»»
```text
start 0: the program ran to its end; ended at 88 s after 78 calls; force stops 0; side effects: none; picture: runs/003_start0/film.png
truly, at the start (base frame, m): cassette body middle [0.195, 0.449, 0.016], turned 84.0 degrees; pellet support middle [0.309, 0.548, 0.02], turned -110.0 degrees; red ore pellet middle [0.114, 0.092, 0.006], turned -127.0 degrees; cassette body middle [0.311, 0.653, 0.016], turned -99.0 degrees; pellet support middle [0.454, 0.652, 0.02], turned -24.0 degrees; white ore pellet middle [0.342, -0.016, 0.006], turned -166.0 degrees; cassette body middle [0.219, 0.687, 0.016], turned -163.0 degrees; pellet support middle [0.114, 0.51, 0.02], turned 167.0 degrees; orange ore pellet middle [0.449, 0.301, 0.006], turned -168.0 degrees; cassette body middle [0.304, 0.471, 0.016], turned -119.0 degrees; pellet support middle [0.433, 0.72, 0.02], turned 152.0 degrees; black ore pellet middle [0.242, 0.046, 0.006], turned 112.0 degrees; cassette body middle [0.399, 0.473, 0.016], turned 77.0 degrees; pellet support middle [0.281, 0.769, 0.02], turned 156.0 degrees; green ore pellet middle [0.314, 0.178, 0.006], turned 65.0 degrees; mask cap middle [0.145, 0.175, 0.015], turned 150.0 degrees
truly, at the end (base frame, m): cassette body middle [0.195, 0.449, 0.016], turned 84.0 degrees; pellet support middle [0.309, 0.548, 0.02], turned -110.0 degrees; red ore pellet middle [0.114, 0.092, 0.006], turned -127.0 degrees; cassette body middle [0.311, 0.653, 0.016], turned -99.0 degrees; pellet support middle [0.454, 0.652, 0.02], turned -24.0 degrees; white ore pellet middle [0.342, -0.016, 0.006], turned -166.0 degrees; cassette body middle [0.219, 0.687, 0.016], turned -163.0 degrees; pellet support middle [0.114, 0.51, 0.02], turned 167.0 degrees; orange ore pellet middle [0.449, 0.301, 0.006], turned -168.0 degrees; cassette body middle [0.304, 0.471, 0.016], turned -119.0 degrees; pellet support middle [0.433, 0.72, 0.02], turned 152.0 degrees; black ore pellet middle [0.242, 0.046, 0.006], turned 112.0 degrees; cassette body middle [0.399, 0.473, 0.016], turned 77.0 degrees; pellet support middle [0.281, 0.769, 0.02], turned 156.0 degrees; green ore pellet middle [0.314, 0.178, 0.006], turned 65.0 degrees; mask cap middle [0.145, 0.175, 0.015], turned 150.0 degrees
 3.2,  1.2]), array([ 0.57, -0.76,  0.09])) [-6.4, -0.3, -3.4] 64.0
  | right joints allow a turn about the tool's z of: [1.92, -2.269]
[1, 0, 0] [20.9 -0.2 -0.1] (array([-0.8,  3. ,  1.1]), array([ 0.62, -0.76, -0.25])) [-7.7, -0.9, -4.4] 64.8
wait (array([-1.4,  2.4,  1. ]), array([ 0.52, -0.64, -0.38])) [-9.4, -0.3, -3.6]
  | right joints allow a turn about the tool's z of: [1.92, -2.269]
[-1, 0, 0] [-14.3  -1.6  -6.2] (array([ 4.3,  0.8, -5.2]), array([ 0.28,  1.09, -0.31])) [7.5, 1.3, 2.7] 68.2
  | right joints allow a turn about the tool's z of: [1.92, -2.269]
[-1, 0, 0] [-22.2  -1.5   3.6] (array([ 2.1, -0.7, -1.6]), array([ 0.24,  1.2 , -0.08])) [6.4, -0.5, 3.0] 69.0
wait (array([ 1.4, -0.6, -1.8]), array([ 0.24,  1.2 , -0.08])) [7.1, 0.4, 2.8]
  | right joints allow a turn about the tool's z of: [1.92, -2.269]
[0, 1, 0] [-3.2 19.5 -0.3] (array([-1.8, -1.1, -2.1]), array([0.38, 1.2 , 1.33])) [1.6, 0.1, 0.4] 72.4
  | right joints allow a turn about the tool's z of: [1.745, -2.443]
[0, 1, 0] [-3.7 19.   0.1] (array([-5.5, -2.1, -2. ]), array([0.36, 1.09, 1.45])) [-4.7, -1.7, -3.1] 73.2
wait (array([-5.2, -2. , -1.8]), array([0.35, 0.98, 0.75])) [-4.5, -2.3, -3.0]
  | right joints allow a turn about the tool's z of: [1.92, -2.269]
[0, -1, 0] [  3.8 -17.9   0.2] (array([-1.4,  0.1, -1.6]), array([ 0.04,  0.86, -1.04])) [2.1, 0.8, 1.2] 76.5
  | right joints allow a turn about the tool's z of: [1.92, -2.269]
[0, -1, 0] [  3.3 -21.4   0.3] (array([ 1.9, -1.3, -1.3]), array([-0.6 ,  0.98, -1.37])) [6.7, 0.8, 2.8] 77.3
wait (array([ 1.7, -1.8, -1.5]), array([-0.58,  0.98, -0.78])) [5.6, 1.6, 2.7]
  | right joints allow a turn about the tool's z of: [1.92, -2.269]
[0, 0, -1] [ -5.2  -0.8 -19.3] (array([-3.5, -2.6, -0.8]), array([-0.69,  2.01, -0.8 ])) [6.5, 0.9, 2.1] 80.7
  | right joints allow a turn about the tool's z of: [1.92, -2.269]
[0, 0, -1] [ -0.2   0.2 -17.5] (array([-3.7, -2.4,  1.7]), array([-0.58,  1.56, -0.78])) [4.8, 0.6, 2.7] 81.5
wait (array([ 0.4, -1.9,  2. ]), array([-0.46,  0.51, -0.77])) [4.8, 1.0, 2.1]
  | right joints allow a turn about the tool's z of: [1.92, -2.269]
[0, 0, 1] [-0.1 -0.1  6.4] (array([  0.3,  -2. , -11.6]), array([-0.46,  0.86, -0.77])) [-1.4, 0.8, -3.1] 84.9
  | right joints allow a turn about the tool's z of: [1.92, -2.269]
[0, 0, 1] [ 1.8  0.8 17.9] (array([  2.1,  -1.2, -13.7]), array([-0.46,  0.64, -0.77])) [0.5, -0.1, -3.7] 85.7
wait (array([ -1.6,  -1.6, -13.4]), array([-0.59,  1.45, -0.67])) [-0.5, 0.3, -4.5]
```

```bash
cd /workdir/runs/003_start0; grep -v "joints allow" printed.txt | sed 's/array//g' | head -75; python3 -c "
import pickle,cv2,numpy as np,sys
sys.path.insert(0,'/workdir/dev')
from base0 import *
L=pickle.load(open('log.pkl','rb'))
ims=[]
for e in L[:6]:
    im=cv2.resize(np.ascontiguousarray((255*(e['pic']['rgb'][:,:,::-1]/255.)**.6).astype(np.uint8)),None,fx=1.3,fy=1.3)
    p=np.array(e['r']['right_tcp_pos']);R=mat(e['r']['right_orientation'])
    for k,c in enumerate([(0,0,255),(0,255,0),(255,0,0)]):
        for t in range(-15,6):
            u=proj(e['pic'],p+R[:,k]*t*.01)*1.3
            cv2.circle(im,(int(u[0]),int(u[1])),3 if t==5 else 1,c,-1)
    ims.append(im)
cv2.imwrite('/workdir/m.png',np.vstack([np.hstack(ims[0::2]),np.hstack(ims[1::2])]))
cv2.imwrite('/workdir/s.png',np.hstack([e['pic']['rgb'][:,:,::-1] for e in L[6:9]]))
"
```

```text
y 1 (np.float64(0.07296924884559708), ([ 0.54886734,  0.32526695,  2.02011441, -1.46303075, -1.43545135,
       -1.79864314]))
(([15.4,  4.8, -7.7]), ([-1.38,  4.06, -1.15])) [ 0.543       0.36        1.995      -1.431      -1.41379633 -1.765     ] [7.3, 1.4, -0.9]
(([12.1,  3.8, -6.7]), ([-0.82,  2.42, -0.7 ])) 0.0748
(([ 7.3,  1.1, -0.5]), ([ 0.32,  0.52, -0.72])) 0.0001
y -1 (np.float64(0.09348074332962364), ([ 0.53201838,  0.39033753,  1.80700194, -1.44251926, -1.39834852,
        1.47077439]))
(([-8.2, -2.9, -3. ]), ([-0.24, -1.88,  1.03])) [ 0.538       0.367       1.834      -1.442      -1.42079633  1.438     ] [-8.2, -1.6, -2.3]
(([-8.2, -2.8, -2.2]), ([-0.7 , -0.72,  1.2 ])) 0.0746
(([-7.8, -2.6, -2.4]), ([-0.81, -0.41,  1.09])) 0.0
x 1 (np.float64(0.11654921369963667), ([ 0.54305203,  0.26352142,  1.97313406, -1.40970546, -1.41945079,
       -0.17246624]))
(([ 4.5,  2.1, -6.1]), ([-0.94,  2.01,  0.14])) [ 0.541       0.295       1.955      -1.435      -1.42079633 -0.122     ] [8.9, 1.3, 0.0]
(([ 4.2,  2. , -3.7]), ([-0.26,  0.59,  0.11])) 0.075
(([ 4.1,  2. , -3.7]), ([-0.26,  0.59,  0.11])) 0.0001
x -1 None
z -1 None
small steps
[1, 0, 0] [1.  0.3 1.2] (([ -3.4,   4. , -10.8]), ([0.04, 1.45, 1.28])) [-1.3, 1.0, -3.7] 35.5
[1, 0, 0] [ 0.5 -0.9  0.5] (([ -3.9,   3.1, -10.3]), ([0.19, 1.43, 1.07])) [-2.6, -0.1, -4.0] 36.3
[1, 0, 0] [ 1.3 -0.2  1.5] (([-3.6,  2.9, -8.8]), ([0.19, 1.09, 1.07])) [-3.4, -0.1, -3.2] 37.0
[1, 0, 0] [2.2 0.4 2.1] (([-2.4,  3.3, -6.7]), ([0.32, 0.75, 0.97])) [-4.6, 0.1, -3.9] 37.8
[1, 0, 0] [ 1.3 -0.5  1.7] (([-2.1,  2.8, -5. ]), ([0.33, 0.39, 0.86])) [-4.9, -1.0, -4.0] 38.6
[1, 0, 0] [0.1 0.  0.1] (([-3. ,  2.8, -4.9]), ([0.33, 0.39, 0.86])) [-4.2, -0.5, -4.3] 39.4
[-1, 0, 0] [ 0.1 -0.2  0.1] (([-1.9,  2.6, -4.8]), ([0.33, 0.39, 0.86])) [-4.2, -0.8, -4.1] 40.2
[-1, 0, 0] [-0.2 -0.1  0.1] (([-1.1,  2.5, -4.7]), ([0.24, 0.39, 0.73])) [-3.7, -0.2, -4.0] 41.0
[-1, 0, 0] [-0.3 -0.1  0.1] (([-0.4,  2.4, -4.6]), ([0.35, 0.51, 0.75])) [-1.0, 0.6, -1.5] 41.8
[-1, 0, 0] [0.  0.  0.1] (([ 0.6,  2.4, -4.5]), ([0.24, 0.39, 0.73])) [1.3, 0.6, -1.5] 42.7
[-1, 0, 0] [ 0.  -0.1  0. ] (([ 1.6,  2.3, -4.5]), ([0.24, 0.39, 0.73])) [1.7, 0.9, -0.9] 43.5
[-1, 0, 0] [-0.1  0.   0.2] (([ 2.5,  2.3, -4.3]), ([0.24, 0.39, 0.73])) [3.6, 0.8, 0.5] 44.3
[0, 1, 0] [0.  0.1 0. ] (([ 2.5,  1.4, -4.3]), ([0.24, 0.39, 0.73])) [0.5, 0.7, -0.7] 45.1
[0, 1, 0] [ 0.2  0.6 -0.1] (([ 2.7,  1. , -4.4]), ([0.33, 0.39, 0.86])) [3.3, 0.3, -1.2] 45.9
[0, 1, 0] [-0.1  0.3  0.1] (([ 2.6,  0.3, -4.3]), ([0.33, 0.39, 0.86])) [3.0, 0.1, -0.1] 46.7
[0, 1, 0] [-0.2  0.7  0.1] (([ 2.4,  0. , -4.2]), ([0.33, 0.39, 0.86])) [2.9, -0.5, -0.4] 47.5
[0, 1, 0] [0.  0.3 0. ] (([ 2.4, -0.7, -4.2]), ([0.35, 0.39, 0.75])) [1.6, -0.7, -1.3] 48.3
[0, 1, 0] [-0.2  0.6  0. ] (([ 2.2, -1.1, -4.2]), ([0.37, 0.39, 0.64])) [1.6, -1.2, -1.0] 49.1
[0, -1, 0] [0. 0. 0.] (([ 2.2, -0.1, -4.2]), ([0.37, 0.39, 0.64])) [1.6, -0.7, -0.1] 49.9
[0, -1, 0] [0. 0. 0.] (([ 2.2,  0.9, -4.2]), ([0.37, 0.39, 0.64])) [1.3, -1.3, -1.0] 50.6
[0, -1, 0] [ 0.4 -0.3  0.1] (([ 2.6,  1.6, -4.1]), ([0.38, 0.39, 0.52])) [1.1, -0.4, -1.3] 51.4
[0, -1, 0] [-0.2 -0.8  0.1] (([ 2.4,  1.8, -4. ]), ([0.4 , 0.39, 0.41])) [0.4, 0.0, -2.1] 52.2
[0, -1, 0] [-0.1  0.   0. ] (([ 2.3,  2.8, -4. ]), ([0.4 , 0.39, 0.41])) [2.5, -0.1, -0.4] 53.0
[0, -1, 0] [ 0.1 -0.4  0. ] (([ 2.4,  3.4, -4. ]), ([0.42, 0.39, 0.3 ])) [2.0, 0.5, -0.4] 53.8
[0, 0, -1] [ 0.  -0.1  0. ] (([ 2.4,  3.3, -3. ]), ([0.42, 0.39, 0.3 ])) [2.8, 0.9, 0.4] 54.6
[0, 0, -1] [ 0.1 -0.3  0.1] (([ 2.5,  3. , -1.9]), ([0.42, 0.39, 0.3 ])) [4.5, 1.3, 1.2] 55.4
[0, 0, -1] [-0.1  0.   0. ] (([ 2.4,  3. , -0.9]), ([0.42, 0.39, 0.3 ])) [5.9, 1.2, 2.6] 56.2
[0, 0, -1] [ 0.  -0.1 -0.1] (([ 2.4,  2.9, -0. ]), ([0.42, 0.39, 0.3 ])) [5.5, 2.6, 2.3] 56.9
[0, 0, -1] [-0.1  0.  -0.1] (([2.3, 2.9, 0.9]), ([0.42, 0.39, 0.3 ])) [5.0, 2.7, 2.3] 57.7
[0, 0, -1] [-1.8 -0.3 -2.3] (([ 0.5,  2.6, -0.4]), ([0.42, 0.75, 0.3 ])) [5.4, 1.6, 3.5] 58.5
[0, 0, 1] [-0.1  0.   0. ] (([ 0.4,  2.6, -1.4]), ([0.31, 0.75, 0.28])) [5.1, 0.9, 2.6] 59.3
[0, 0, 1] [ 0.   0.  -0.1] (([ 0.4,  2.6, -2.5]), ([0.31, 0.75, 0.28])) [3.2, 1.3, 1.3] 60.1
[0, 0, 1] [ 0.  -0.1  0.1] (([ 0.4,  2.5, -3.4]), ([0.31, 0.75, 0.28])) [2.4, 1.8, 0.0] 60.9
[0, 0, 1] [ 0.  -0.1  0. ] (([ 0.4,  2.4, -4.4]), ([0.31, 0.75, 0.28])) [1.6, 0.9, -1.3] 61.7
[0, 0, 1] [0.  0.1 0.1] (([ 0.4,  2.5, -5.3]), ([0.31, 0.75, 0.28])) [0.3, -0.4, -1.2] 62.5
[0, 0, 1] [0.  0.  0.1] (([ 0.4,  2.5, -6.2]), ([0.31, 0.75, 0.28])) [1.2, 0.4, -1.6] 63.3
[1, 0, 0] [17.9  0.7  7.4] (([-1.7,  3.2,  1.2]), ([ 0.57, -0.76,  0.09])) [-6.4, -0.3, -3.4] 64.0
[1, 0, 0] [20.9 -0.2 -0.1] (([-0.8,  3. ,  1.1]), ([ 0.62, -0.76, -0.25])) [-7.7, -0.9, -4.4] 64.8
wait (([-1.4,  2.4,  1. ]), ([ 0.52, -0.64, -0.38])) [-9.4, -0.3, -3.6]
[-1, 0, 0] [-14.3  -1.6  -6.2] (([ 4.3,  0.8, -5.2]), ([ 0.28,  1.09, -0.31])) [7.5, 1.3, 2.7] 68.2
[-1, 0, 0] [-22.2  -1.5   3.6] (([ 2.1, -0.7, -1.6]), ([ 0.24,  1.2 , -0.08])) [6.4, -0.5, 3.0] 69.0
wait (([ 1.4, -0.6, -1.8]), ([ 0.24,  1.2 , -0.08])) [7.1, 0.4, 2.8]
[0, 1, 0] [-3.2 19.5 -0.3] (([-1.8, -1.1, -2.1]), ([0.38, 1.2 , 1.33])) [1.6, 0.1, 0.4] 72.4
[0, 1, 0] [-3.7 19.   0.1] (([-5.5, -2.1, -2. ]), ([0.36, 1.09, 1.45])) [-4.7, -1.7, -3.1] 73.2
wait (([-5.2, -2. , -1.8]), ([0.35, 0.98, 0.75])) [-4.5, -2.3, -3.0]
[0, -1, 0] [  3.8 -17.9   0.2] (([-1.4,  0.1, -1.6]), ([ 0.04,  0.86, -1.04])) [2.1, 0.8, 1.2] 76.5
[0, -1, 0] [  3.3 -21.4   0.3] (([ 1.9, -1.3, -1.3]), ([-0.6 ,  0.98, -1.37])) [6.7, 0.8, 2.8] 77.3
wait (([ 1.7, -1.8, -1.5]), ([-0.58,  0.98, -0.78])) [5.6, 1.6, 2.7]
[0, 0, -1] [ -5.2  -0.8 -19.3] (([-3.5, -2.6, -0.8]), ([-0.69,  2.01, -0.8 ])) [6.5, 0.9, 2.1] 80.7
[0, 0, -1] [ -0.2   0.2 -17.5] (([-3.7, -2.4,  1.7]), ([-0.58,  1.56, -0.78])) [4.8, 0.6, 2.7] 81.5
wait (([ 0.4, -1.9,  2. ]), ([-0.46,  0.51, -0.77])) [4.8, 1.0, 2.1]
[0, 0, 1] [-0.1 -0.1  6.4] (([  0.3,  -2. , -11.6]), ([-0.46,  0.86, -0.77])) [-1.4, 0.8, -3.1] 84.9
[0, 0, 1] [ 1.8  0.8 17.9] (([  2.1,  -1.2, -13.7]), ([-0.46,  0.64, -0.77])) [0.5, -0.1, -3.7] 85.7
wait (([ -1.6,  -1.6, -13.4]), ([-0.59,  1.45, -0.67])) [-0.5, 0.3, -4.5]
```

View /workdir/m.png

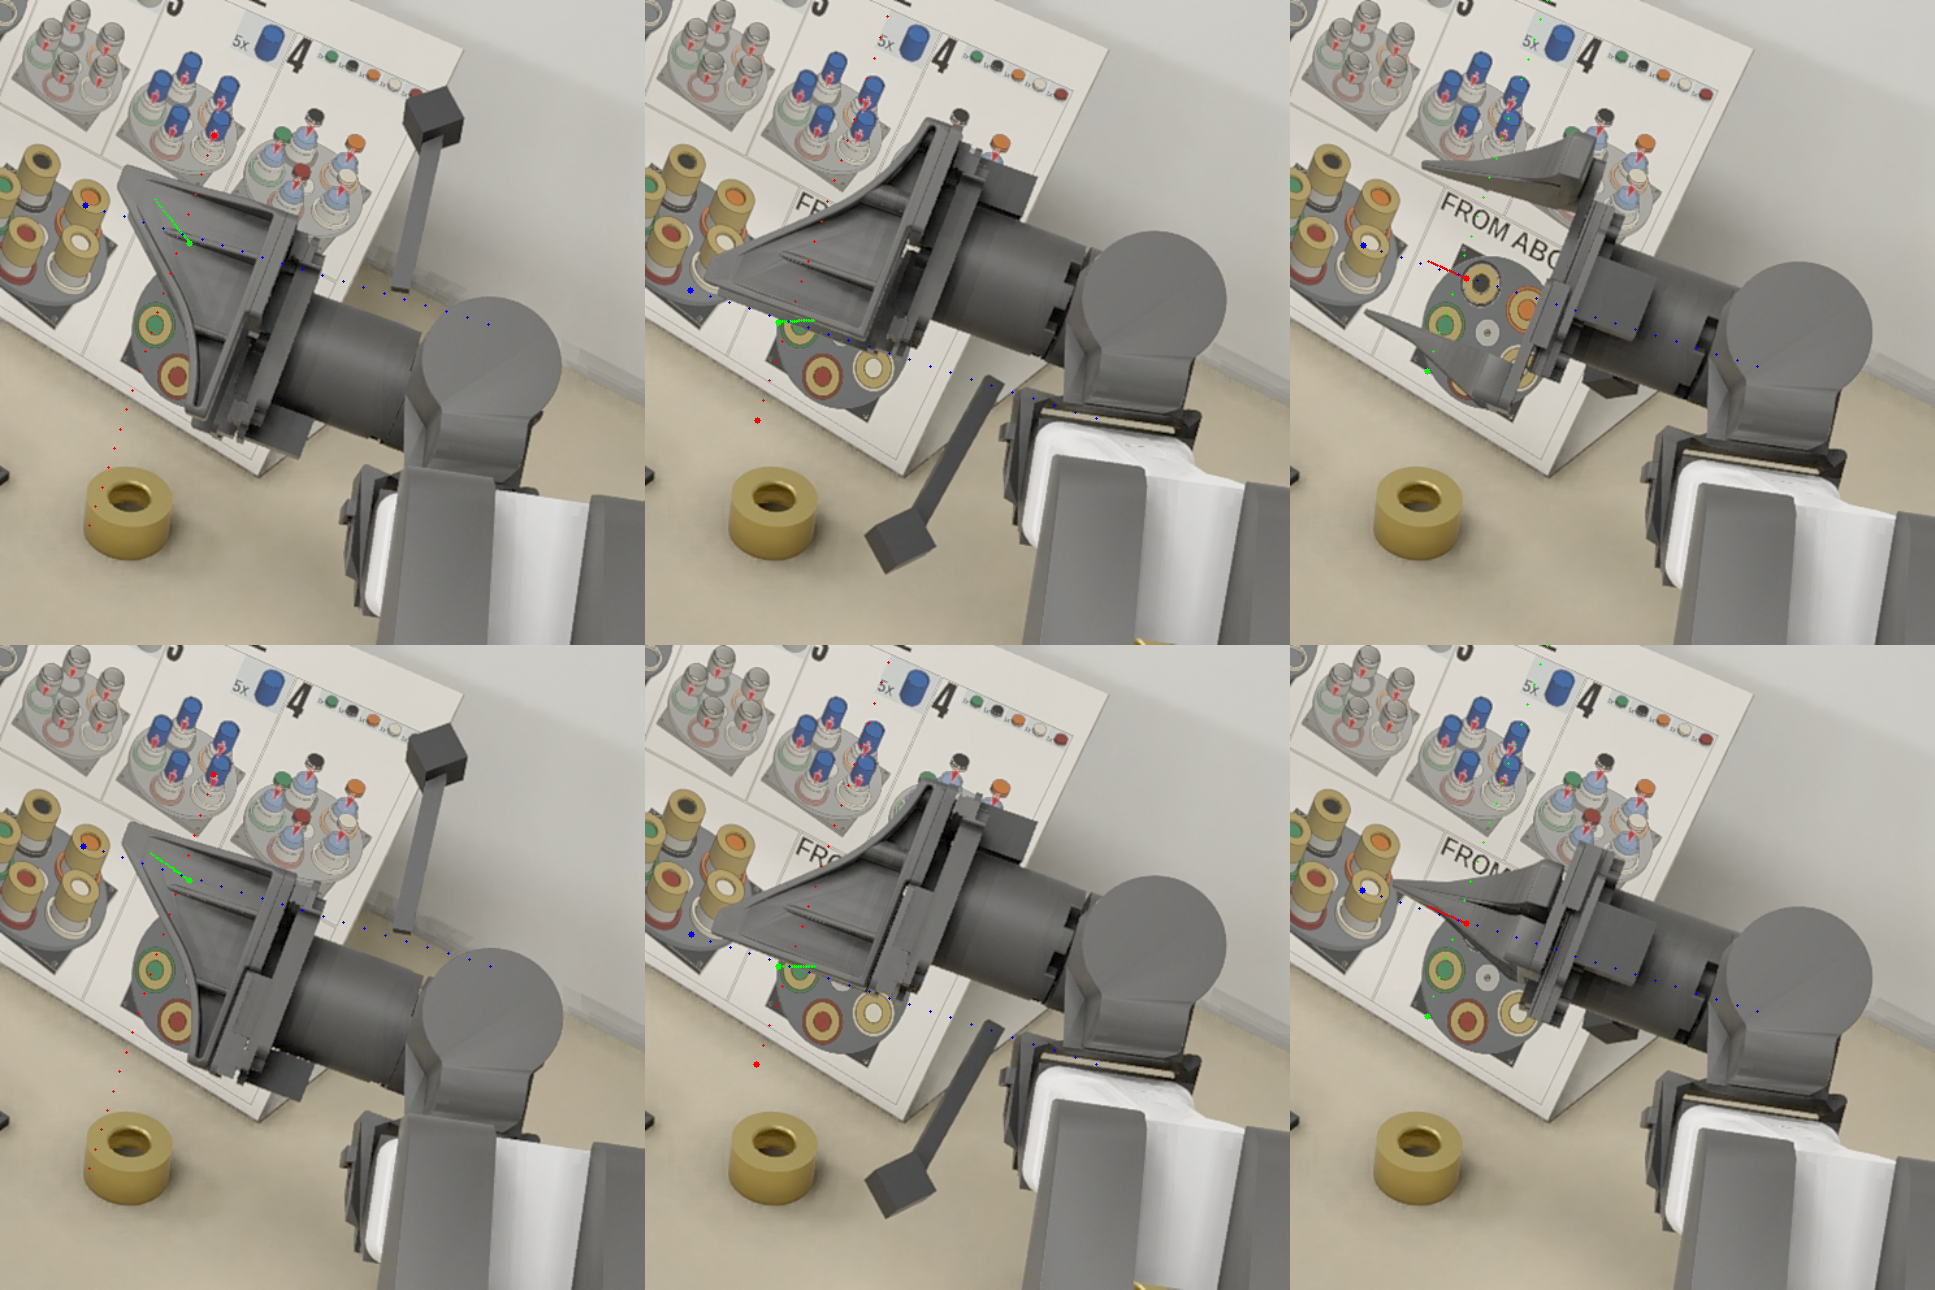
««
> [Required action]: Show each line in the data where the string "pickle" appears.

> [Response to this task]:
import pickle,cv2,numpy as np,sys
L=pickle.load(open('log.pkl','rb'))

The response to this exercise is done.